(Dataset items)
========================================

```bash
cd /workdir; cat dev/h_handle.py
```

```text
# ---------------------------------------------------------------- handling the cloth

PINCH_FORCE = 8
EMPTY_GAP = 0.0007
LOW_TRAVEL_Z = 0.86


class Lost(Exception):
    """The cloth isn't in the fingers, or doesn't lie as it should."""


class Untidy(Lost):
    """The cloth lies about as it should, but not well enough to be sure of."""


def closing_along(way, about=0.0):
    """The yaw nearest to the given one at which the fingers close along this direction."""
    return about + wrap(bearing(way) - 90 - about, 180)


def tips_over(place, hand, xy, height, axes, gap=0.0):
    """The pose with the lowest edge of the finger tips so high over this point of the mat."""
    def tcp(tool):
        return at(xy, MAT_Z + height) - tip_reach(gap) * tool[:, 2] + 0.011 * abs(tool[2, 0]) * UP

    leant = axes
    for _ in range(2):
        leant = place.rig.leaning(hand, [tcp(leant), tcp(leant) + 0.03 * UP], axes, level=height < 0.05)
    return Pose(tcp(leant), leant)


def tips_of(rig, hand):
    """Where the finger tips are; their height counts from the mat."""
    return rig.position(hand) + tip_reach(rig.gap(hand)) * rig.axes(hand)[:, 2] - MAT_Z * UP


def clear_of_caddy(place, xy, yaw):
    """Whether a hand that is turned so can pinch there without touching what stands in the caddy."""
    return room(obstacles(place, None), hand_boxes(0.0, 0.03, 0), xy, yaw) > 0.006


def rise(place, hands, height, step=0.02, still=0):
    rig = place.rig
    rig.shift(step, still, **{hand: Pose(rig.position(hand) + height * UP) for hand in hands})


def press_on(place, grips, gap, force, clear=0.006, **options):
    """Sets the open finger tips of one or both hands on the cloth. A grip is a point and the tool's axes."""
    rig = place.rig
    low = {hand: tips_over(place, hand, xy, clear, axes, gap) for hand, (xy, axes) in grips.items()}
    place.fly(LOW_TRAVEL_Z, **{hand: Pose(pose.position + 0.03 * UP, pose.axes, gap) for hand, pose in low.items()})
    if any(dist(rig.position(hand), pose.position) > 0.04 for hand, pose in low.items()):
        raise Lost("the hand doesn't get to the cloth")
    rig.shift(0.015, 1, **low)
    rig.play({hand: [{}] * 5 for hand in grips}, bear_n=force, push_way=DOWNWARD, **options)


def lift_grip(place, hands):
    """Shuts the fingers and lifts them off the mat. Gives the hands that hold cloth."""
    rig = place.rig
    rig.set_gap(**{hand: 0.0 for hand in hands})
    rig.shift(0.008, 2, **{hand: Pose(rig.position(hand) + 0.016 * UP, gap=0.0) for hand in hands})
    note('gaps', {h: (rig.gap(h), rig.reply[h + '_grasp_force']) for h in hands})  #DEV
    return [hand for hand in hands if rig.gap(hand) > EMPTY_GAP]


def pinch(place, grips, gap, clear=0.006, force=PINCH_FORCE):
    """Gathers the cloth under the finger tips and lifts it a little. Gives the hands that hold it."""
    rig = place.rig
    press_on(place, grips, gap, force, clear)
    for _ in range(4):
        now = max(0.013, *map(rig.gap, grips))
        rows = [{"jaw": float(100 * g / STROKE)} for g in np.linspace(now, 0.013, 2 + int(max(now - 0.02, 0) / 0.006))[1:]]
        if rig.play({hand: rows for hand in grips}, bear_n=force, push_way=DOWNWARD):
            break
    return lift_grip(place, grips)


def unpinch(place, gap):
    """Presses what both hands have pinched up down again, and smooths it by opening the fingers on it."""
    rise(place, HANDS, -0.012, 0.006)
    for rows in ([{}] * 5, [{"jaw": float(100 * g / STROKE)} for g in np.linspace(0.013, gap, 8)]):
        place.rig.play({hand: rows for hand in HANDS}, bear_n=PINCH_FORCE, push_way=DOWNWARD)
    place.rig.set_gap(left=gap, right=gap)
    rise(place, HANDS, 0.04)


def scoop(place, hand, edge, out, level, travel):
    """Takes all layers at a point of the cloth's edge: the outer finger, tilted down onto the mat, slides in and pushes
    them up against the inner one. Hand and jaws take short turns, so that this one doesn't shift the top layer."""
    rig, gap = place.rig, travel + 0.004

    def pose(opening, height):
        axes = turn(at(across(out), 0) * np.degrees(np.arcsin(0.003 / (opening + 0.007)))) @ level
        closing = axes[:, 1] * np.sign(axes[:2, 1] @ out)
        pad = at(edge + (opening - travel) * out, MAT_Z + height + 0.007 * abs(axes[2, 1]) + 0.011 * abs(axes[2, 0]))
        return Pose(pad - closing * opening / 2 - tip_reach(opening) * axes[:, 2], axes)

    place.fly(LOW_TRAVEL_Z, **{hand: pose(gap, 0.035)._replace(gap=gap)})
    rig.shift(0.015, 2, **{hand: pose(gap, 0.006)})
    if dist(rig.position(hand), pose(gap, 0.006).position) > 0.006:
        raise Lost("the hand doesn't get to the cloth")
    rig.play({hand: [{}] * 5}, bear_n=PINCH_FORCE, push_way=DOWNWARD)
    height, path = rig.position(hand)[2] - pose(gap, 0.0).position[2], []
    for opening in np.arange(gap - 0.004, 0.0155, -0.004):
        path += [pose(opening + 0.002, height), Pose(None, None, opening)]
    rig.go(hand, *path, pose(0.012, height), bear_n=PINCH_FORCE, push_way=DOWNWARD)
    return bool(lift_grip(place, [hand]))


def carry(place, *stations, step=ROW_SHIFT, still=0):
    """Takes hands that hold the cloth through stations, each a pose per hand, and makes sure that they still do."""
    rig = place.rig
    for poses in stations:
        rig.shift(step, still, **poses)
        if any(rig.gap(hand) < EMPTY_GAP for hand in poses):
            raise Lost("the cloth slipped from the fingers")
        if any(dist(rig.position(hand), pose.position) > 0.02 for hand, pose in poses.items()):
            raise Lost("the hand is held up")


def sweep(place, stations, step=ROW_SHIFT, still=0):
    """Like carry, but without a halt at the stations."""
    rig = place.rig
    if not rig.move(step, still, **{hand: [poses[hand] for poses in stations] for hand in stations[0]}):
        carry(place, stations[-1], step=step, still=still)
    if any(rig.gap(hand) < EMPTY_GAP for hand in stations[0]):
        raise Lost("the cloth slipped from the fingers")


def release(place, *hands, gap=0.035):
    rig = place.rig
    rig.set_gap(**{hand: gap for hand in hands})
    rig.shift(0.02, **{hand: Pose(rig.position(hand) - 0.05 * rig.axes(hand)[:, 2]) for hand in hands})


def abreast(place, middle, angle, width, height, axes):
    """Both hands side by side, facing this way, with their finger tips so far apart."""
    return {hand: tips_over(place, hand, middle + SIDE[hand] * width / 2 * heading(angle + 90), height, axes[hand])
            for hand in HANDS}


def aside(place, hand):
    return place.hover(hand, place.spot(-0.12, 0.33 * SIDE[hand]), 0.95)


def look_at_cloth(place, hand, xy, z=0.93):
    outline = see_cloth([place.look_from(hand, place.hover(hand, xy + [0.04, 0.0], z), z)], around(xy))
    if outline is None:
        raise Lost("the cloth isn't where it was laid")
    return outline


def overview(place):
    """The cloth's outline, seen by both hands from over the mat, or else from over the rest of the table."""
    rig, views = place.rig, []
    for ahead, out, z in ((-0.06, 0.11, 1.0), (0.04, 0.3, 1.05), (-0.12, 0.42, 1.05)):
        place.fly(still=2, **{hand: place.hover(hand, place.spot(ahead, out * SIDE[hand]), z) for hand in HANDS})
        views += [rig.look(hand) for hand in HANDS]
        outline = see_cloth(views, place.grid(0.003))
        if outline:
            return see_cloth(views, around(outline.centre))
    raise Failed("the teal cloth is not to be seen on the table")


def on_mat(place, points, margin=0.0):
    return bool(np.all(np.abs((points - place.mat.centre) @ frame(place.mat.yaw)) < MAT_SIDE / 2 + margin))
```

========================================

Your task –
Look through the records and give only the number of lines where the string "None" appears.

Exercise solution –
3